Often the eidetic memory (from eidetic ) is referred to as photographic memory; this is due to its function.

Eidetic memory

In psychology , the technical terms used are iconic memory and eidetic memory . Iconic memory refers to the short-term storage of (exact) visual information in sensory memory, which covers a period of several hundred milliseconds. In some (rare) cases, however, people can store the detailed visual information for much longer than the iconic memory, which is then referred to as eidetic memory . Whether, or to what extent, this is a photo-like storage of the information in the sensory memory is controversial. The exact use of this term in the specialist literature is not always entirely uniform. A common definition of eidetic memory, according to Gray and Gummerman, is the following:

“The ability to retain an accurate, detailed, visual image of a complex scene or pattern (sometimes colloquially referred to as extended photographic memory), or the ability to (mentally) 'see' an image, which is an exact copy, that only a minority has the original sensory information. "

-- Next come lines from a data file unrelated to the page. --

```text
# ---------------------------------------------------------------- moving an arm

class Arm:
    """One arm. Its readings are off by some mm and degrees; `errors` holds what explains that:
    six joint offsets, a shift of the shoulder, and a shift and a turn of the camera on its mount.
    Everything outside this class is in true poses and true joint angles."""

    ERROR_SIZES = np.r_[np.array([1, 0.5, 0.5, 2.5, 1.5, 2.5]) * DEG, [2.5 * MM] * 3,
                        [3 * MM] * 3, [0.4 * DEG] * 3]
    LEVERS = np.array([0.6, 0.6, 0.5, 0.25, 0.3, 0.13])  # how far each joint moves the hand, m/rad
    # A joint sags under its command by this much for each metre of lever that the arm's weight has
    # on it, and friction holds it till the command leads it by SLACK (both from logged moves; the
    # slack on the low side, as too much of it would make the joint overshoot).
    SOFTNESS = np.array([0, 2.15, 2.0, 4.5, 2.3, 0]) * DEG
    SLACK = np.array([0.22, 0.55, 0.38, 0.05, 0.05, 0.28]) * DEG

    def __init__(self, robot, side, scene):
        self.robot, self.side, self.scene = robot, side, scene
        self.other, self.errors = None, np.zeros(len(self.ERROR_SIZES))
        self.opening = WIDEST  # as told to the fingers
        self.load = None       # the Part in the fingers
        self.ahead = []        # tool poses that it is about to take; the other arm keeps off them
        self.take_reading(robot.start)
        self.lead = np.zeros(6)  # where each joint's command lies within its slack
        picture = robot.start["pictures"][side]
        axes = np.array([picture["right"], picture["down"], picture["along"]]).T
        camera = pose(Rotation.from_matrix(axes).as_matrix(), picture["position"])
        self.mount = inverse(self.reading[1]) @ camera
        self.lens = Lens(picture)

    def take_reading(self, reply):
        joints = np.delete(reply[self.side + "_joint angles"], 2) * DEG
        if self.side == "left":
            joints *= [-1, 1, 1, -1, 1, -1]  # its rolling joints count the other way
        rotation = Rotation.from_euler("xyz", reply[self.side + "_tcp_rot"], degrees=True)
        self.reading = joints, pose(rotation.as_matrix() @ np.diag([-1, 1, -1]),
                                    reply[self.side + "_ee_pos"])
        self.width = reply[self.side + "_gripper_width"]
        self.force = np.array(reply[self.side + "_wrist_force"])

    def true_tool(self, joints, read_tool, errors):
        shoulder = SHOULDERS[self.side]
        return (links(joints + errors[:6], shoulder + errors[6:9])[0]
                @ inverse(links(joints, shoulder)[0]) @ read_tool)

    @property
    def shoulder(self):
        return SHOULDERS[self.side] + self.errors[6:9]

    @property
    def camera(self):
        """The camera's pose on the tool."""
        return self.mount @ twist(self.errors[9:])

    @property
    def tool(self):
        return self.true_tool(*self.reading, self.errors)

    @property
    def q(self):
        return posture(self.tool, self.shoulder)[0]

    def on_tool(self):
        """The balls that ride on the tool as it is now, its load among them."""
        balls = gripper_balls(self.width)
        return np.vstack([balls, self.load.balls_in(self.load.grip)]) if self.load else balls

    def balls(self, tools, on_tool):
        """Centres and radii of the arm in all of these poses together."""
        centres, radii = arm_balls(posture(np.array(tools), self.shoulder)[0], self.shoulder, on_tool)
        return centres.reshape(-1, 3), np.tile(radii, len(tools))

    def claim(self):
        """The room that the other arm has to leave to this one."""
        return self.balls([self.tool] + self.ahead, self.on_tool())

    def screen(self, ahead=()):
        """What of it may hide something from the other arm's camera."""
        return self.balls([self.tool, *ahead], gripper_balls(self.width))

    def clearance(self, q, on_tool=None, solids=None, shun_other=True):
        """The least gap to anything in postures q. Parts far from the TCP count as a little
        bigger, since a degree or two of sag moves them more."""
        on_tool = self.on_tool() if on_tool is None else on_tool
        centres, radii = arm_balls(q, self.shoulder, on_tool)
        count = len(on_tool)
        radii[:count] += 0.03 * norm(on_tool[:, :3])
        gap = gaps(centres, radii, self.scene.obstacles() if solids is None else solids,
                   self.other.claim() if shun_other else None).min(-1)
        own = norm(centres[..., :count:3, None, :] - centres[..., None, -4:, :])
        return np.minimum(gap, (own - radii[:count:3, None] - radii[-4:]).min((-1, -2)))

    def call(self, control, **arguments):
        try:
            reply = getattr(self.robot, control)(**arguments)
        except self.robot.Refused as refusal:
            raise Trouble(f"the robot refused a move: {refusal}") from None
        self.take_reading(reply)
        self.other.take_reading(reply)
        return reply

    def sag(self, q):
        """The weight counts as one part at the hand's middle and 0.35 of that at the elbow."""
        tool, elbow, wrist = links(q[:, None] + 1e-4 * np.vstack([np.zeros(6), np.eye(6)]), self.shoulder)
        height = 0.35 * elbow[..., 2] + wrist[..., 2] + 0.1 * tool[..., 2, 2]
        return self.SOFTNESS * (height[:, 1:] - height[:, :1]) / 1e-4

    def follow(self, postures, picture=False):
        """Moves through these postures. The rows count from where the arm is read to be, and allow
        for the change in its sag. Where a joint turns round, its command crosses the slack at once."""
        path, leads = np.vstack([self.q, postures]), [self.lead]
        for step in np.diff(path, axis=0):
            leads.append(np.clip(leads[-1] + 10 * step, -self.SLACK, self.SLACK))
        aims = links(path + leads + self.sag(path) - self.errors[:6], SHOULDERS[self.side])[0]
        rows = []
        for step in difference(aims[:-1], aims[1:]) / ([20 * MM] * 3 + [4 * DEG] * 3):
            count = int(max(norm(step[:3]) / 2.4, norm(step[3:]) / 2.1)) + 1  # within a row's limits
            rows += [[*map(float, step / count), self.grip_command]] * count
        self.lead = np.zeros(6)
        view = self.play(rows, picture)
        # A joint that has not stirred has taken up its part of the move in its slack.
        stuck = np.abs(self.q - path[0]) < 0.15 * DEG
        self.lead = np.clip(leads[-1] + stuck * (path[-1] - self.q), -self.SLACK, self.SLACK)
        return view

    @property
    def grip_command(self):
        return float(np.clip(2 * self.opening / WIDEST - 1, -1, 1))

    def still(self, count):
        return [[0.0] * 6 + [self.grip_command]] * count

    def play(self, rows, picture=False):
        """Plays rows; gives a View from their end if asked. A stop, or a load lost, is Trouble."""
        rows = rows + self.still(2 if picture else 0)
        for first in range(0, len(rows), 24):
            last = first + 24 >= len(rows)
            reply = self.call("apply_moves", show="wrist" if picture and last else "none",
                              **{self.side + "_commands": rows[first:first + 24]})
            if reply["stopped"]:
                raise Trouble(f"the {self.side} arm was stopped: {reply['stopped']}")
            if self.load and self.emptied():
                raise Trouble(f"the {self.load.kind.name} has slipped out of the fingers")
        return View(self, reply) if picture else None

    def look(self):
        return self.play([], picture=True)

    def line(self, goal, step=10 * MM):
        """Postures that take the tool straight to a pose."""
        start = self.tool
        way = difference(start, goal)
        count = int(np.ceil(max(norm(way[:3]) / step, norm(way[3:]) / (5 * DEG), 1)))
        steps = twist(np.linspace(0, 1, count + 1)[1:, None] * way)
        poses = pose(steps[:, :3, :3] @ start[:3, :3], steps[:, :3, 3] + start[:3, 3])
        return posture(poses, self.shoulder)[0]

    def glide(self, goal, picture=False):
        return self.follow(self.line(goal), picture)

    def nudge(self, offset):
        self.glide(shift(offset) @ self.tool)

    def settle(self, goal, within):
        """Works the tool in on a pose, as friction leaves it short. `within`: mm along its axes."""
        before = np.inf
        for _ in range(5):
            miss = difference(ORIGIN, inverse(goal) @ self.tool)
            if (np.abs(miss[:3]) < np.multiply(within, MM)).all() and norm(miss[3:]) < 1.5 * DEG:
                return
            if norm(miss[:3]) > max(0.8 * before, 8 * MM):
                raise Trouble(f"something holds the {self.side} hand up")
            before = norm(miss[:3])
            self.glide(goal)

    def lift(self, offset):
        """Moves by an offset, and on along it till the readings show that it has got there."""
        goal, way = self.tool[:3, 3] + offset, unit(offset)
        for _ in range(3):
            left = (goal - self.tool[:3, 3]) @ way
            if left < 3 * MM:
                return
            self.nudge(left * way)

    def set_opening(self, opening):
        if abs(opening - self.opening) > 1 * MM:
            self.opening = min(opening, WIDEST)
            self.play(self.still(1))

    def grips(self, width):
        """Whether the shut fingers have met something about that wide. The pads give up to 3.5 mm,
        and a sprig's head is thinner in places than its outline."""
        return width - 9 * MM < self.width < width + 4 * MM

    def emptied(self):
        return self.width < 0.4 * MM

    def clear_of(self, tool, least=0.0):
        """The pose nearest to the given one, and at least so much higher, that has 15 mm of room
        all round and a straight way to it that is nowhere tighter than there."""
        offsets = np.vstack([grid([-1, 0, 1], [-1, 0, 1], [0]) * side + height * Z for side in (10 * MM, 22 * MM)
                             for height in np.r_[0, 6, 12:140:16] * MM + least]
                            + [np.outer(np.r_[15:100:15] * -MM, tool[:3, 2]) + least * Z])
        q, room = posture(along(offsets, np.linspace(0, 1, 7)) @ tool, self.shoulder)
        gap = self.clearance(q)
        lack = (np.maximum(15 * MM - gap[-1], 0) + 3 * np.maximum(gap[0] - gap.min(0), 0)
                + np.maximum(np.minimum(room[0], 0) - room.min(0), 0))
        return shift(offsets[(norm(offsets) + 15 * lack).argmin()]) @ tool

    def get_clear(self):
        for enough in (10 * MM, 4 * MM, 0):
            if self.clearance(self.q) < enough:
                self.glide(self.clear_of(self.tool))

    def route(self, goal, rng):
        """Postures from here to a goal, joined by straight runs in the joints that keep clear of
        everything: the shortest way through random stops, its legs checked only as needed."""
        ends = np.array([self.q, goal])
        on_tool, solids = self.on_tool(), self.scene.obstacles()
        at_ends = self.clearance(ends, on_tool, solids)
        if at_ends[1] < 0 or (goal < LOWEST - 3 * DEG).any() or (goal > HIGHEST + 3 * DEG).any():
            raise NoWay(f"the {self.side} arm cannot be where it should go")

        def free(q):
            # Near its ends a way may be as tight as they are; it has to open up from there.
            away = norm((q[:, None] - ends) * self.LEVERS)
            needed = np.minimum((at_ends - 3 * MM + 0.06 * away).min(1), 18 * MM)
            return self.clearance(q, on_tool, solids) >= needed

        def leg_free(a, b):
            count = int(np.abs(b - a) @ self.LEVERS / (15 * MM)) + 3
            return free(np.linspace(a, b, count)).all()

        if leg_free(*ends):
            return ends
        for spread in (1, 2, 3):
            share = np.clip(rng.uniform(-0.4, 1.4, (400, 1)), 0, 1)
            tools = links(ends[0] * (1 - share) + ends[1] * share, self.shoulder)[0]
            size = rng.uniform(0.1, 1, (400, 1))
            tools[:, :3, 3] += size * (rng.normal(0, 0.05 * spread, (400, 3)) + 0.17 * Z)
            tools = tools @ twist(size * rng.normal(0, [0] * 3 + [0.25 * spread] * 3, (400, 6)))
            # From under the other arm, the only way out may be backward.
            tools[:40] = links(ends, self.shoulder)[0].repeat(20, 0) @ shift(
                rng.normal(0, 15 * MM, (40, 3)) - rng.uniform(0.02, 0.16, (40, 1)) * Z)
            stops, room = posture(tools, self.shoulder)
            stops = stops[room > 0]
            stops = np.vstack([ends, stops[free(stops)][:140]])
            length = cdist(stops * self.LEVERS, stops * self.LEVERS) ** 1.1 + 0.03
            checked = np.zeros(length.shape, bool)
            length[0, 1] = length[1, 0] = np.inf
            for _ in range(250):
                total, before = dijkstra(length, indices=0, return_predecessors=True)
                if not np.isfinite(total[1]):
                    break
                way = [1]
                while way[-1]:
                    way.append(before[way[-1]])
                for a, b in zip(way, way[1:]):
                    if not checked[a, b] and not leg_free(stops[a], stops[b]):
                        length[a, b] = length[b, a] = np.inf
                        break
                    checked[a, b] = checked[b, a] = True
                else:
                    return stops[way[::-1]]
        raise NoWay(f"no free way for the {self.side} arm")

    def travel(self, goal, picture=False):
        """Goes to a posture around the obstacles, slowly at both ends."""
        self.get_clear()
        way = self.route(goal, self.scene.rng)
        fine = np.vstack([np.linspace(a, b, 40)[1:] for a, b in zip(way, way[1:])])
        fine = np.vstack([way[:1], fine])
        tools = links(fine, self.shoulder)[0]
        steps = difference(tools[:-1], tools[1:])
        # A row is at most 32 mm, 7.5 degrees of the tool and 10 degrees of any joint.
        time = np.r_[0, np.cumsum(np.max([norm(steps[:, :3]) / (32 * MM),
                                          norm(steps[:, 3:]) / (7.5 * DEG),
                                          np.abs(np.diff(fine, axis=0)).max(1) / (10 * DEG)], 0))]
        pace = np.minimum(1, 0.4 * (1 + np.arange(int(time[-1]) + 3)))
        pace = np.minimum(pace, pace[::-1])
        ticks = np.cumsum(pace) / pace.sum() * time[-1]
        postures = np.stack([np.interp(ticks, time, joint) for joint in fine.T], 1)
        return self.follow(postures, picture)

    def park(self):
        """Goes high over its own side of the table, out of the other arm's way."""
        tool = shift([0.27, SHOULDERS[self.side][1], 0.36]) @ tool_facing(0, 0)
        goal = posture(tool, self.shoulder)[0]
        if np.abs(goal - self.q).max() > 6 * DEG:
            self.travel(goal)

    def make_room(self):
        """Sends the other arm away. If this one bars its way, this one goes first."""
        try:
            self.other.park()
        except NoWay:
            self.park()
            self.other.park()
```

According to studies, around 5 to 10 percent of toddlers have an eidetic memory to some extent, which they usually lose later. Well-known individual cases to which a photographic or eidetic memory is sometimes ascribed in the literature include Kim Peek , Stephen Wiltshire and Solomon Shereshevsky . However, their classification as "real" eidetics is controversial.

literature

Web links

Wiktionary: eidetic  - explanations of meanings, word origins, synonyms, translations

Individual evidence

  1. ^ A b Rainer Maderthaner: Psychology . UTB 2007, ISBN 978-3-8252-2772-2 , p. 219 ( excerpt (Google) )
  2. a b David Moxon: Memory . Heinemann 2000, ISBN 978-0-435-80652-1 , p. 15 ( excerpt (Google) )
  3. Eidetic Imagery ( Memento of March 29, 2010 in the Internet Archive ) - student website at Sarah Lawrence College with a detailed description and extensive bibliography (accessed April 11, 2010)
  4. ^ J. David Sweatt: Mechanism of Memory . Academic Press, 2009, ISBN 9780080959191 , p. 44 ( excerpt (Google) )
  5. Francesca Happé, Uta Frith: Autism and Talent . Oxford University Press, 2010, p. 185, ISBN 9780199560141 ( excerpt (Google) )
  6. ^ Gary Stix: You Must Remember This ... Because You Have No Choice . In: Remember When ?: The Science of Memory . MacMillan, 2013, ISBN 9781466833883 , p. 28 ( excerpt (Google) )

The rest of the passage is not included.